Analysis: One area where Apple lags: Its low returns on cash

Comments (6)
AlkalineState wrote:

100 Billion in cash. Maybe they’re saving up for a full Senate instead of buying one candidate at a time, like the oil companies do.

The new iWin from Apple: “Don’t just make gadgets. Make laws.”

Feb 13, 2012 6:41pm EST  --  Report as abuse
sackheim wrote:

Here’s a great idea for improving return on that cash: put just a little bit of it toward ending labor abuses by their suppliers such as FoxConn.

That would preserve Apple’s sky-high brand equity that they’ve built, and could pay off handsomely via long term returns. If Apple can stop foreign labor abuse, their products will maintain their shine.

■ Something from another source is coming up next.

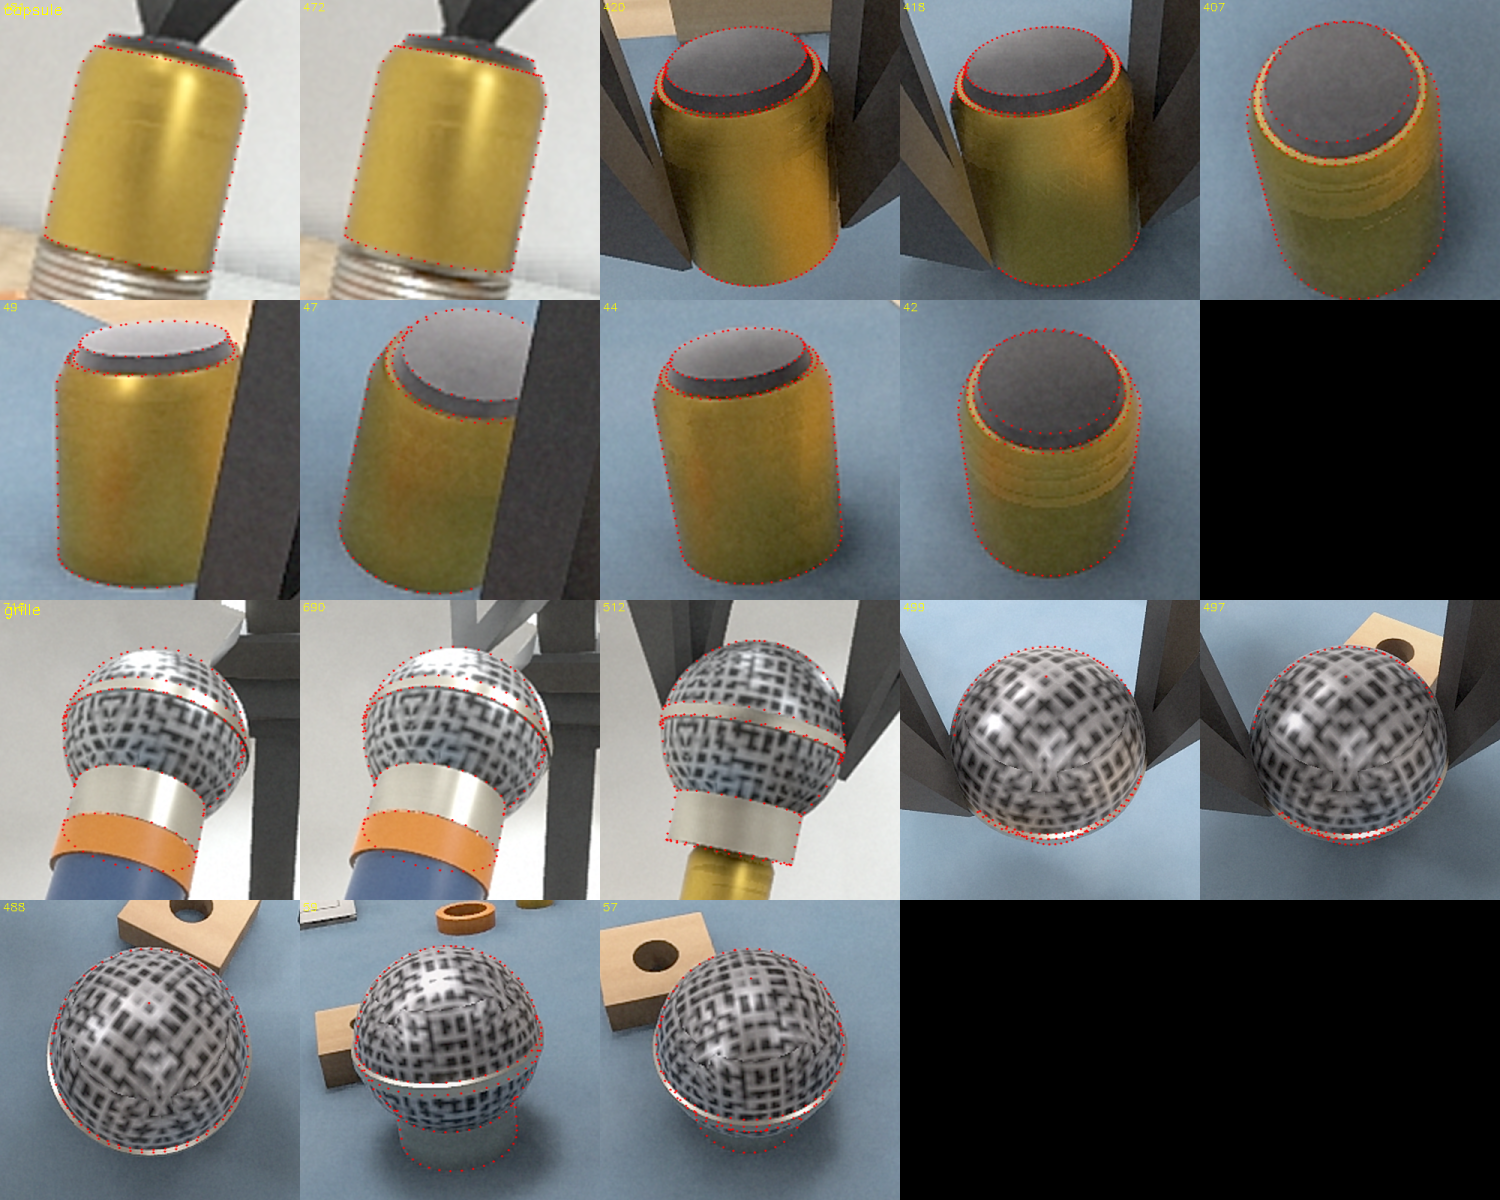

Does Apple have a problem because of labor abuse by suppliers? You bet! Article archive:

Feb 13, 2012 8:01pm EST  --  Report as abuse
FoxxDrake wrote:

When it reaches 200 Billion…we take 75% (150 billion) and use it to pay for the wars and TARP and the Bush tax cuts. If we take 75% of all this corporate bank roll from all the companies – including the oil companies – (made off subsidies and Chinese slave labor and breaking America) we can cut that deficit in 1/2 easily. Raise the tax rate on capital gains to 50% and …. problem solved.

Feb 14, 2012 10:01am EST  --  Report as abuse
CDN_Rebel wrote:

Maybe it’s the solution to the Greek debt crisis? $200B in 2013 – that’ll do it. Apple could own all the sovereign debt of Greece… if they were really altruistic they would forgive it all!, but if not charge US T-Bill rates and then Greece’s 10 biggest problems vanish at once. Yup, ask Apple to buy $200B worth of 30yr Greek sovereign debt at 4%. Imagine that!! Beats Greeks having to pay 12% on 2yr debt and shores up the world economy. Cmon Apple, DO IT!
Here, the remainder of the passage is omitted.